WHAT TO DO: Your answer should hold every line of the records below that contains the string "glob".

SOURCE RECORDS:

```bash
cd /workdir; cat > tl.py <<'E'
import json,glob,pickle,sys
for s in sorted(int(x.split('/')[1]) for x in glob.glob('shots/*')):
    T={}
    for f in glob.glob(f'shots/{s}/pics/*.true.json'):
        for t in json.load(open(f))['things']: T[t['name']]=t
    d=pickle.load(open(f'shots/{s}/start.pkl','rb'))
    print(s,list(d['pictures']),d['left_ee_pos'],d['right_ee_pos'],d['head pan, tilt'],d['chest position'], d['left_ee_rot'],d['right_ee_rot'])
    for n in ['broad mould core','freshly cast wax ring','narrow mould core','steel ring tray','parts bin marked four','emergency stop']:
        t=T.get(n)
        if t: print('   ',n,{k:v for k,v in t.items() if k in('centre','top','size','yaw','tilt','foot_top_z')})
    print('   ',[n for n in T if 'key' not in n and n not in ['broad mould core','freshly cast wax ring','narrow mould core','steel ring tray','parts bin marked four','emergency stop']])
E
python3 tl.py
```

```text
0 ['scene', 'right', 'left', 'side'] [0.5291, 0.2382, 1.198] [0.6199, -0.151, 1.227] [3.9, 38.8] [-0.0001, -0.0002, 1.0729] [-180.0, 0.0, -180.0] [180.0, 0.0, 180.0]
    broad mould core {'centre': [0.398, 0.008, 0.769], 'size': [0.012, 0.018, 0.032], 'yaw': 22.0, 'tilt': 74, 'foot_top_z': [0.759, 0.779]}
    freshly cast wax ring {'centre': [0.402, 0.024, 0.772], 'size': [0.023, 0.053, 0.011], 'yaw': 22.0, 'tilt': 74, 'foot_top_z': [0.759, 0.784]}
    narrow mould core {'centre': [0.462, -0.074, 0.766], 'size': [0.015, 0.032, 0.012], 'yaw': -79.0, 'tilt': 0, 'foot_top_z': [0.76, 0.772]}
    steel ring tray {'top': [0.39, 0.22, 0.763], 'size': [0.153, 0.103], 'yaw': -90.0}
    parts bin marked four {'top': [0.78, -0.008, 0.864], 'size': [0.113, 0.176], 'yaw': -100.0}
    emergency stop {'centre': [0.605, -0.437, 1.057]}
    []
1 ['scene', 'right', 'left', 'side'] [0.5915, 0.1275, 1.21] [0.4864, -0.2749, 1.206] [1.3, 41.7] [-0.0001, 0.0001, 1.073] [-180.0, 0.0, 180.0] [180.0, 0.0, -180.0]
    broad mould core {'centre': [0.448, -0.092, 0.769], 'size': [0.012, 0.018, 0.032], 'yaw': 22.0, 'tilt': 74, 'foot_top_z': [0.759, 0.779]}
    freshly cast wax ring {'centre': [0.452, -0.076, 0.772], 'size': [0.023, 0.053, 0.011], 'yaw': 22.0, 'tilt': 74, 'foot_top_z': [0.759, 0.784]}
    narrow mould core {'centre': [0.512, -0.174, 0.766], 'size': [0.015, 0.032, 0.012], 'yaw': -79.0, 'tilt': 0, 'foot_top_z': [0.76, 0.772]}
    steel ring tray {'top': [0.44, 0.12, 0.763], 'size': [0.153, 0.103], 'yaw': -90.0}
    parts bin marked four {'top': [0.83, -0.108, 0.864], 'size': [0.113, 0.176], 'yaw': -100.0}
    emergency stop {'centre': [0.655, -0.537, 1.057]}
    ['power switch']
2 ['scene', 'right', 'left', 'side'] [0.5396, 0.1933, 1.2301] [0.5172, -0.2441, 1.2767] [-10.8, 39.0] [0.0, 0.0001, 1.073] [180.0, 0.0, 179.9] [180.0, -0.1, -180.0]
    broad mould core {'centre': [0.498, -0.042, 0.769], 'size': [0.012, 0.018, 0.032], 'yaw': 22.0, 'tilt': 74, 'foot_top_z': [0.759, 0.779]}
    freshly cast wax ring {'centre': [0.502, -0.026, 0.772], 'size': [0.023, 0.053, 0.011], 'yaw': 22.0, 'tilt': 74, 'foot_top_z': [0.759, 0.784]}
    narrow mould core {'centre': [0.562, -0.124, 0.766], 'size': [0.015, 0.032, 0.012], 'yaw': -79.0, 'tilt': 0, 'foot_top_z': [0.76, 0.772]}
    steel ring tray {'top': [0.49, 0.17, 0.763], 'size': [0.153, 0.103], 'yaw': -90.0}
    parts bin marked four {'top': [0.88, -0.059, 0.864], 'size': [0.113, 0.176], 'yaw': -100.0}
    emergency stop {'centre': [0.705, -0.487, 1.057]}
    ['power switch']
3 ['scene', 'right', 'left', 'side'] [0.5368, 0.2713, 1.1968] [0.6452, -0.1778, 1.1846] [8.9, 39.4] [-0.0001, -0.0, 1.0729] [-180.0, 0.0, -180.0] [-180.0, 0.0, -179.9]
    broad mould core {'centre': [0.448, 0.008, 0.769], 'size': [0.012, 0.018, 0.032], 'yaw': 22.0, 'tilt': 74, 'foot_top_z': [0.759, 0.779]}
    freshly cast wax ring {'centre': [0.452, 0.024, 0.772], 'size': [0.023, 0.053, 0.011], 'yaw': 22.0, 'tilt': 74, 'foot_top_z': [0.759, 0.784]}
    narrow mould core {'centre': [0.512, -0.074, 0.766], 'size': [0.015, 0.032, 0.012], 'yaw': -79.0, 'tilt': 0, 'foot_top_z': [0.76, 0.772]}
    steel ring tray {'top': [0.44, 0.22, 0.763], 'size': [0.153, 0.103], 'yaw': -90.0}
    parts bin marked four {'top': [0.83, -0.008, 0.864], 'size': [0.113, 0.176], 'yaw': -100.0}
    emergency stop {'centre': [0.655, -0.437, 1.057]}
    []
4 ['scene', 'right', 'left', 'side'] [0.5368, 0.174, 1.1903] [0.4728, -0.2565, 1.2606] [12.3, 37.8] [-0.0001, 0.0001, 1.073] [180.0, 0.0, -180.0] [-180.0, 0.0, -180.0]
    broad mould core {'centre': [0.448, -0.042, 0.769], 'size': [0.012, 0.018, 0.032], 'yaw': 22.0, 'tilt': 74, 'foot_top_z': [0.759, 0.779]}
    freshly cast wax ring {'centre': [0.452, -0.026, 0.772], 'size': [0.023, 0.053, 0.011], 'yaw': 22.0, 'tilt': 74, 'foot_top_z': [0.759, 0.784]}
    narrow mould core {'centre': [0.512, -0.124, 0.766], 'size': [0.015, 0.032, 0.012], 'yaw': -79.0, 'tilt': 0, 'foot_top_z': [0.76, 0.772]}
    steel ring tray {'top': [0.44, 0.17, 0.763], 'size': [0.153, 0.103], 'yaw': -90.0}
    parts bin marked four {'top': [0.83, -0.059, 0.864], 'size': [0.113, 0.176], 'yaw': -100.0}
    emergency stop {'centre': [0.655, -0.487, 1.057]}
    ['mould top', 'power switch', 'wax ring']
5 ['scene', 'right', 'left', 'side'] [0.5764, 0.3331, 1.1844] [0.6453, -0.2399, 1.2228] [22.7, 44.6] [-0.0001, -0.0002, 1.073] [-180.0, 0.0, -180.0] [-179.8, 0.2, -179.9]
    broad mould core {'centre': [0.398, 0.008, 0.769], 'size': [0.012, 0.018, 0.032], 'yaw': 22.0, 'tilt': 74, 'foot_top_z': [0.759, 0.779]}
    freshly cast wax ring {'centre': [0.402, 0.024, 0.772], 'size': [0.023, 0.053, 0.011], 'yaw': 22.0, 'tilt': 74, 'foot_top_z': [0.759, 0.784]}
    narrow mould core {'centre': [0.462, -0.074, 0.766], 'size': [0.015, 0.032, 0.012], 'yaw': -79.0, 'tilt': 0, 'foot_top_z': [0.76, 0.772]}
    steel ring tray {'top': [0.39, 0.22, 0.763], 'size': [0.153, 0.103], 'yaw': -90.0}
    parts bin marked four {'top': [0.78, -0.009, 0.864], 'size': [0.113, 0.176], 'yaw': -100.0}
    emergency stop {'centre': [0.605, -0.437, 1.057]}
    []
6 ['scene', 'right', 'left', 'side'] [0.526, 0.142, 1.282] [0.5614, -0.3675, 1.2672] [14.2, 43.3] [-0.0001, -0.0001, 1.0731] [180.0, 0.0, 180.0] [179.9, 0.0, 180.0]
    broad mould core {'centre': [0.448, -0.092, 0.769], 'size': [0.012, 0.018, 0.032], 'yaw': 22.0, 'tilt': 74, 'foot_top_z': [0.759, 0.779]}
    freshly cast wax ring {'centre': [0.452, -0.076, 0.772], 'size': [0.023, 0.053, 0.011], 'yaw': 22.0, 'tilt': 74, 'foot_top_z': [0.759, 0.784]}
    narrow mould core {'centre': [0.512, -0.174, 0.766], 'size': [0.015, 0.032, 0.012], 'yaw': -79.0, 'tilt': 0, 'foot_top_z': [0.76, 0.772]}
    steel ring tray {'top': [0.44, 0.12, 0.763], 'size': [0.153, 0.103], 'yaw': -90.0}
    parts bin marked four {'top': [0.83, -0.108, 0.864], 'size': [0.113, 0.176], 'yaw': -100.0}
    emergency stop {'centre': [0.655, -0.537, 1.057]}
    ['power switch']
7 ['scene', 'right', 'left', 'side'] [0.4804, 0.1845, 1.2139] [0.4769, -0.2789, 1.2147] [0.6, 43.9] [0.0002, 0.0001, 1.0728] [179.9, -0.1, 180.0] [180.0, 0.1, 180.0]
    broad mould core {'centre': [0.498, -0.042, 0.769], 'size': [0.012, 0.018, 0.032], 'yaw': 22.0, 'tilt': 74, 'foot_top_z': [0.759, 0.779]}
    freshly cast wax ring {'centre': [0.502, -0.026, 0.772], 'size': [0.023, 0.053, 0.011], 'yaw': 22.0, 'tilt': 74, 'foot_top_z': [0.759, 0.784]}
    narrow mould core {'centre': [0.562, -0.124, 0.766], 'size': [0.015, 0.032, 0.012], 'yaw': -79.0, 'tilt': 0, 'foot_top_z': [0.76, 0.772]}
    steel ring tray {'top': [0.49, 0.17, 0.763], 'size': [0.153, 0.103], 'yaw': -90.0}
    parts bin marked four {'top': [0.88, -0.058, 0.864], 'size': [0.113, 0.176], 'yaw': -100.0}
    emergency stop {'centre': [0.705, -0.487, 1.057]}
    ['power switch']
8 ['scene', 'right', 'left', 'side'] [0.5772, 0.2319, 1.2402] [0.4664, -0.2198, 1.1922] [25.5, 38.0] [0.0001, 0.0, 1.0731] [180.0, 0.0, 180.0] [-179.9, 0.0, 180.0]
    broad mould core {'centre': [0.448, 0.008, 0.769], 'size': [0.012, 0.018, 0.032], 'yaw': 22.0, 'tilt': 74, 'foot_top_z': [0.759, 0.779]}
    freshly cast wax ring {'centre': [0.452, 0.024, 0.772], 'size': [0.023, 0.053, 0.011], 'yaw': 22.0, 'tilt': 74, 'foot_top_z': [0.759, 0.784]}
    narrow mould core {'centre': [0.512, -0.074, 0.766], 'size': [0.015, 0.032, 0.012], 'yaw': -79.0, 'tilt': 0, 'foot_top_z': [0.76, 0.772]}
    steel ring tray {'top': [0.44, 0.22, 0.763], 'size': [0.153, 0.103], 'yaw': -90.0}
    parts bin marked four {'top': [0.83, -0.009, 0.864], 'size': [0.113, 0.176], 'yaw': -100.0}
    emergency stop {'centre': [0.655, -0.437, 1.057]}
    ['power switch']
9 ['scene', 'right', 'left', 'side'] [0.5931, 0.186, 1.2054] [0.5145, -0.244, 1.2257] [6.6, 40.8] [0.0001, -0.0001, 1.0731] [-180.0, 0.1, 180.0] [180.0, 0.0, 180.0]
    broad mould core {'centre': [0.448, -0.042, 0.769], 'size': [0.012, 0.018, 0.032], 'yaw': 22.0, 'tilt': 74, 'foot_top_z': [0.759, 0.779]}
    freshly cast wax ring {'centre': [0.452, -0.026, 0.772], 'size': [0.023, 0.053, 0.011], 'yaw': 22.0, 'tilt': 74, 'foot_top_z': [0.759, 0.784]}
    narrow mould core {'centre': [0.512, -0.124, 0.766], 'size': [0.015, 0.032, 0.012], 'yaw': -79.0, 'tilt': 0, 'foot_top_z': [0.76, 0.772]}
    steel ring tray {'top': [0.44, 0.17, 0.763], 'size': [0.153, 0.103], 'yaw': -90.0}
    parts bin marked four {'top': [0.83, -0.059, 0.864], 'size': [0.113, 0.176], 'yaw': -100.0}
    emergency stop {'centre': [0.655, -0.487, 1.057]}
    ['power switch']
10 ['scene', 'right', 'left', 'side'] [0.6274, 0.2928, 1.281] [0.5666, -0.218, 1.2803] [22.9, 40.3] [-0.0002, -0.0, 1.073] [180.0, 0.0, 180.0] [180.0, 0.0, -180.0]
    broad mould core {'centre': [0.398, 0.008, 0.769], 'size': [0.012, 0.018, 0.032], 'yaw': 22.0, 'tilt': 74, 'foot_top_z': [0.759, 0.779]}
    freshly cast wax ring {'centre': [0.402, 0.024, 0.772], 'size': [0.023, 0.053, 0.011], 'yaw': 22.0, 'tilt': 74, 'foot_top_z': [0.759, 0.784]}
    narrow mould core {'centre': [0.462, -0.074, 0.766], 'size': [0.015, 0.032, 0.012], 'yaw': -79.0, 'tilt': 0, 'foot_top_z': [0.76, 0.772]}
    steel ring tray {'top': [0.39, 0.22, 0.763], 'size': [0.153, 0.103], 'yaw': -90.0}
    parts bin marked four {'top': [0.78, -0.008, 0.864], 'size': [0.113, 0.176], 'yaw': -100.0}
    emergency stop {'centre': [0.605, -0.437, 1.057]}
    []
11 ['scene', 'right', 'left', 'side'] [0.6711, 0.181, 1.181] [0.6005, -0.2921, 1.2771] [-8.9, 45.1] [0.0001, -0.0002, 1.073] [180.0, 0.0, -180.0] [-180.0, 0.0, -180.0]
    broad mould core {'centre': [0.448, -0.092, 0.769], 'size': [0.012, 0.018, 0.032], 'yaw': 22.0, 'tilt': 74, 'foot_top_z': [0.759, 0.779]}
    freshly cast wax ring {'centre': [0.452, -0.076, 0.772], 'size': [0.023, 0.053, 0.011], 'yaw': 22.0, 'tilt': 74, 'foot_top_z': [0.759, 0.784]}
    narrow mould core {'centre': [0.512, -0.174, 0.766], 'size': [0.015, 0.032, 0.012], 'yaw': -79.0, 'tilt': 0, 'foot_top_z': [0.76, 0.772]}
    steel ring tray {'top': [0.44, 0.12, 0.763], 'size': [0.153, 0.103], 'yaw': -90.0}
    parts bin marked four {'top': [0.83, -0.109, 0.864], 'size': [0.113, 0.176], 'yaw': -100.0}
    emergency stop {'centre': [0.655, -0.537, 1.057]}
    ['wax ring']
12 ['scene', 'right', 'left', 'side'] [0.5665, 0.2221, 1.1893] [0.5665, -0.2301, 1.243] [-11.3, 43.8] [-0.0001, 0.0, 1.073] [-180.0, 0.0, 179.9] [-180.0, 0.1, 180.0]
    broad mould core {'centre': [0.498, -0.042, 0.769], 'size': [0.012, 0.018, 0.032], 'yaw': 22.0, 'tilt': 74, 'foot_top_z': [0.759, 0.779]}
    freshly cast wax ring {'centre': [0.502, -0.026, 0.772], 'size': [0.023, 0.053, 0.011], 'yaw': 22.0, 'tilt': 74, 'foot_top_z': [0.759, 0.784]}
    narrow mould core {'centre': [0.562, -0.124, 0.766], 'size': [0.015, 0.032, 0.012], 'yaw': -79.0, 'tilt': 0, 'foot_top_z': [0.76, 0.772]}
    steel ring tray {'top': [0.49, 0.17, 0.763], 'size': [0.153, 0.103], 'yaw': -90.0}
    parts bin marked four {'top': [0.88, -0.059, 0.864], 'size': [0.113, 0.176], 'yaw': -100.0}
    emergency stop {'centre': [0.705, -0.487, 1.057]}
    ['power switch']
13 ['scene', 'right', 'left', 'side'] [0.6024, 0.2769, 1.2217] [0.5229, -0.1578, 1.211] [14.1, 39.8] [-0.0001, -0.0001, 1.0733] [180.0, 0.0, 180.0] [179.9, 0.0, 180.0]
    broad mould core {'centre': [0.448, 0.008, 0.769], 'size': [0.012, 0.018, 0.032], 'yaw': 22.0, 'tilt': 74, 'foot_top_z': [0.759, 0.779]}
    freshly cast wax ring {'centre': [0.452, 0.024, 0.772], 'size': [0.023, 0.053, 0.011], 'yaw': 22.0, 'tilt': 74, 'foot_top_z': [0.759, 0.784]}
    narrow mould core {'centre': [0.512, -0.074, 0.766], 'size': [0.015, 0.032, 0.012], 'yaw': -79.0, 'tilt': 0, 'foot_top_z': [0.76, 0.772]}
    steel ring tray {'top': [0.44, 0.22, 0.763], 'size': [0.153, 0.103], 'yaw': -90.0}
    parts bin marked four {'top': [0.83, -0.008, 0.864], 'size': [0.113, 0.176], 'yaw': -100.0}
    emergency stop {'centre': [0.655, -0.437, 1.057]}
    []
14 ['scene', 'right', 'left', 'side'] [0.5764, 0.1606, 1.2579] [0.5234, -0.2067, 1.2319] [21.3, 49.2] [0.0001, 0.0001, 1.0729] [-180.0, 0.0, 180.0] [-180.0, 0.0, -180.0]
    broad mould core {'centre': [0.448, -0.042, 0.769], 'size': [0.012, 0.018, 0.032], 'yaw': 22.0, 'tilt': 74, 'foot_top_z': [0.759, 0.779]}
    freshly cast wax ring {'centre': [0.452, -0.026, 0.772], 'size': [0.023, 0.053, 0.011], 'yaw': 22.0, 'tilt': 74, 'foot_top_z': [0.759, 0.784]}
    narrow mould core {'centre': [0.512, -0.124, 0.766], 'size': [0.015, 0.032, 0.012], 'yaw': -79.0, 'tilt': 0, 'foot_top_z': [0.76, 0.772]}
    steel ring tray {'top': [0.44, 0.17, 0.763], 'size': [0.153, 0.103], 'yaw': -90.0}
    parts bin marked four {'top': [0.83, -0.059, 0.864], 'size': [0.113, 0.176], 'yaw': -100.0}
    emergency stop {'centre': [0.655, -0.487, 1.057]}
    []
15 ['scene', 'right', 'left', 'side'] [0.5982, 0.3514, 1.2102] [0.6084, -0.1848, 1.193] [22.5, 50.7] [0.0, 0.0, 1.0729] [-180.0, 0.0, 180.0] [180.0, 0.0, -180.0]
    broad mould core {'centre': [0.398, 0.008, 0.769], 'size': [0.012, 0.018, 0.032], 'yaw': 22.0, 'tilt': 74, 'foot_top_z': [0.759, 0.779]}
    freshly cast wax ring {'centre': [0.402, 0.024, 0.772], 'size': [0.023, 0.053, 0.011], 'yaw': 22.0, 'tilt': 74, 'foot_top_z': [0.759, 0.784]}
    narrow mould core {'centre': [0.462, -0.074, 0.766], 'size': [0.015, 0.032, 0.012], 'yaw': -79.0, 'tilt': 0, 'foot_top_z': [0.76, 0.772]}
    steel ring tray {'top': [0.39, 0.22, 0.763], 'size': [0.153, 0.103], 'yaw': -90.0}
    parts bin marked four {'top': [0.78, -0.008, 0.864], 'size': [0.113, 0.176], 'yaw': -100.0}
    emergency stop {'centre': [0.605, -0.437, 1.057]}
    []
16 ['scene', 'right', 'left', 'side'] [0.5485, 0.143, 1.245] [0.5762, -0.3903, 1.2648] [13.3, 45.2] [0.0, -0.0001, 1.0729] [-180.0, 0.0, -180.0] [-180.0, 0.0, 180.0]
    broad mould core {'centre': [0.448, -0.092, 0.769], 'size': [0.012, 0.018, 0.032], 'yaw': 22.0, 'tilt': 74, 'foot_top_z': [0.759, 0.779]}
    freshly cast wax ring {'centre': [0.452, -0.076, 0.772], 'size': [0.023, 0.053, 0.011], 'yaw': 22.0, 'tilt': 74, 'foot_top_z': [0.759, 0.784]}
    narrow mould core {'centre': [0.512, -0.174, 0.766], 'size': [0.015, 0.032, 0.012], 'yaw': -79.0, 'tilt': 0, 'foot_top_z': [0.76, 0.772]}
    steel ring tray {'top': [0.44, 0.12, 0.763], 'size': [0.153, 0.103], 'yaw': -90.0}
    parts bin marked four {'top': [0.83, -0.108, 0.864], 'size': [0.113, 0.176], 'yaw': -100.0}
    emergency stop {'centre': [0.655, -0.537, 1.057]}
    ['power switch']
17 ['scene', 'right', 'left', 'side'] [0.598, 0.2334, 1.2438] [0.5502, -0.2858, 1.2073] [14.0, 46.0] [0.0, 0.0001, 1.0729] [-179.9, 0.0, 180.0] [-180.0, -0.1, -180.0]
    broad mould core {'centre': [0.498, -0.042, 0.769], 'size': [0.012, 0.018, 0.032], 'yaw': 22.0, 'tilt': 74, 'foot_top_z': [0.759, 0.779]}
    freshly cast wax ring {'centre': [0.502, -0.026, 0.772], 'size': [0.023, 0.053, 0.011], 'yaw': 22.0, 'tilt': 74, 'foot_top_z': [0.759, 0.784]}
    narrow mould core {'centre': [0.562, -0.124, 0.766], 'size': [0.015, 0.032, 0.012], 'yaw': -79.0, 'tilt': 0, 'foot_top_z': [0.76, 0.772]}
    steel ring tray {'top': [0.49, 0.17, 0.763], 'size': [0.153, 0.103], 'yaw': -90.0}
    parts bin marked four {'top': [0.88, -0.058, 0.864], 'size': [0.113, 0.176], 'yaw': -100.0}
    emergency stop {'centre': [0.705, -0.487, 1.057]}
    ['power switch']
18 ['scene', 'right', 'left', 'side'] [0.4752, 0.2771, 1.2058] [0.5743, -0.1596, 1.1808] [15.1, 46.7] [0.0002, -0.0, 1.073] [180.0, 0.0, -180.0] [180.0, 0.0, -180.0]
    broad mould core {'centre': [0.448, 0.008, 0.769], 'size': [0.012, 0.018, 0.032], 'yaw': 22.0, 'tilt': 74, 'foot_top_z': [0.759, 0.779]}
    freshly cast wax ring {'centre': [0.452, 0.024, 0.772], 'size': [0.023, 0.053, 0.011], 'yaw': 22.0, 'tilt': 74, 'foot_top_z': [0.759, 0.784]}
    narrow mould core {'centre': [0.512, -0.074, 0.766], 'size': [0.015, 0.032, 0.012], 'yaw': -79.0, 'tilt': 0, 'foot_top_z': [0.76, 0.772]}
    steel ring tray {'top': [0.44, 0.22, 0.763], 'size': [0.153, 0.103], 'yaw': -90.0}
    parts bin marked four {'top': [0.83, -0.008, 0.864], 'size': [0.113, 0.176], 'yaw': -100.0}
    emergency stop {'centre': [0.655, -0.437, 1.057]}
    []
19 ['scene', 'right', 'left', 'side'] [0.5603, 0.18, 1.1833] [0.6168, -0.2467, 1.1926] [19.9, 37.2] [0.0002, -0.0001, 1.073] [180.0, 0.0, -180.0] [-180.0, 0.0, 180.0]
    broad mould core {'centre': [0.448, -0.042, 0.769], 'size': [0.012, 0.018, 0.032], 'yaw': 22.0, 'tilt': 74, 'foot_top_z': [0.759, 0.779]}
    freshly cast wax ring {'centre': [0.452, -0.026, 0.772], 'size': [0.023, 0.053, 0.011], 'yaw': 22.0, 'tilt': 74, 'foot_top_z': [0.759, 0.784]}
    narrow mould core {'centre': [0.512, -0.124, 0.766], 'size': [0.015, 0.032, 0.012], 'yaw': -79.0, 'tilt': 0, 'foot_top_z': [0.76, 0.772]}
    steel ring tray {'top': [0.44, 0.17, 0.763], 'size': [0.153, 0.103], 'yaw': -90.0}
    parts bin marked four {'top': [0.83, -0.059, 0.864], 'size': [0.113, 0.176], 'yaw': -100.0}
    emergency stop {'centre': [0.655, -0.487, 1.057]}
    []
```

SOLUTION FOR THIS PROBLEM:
import json,glob,pickle,sys
for s in sorted(int(x.split('/')[1]) for x in glob.glob('shots/*')):
    for f in glob.glob(f'shots/{s}/pics/*.true.json'):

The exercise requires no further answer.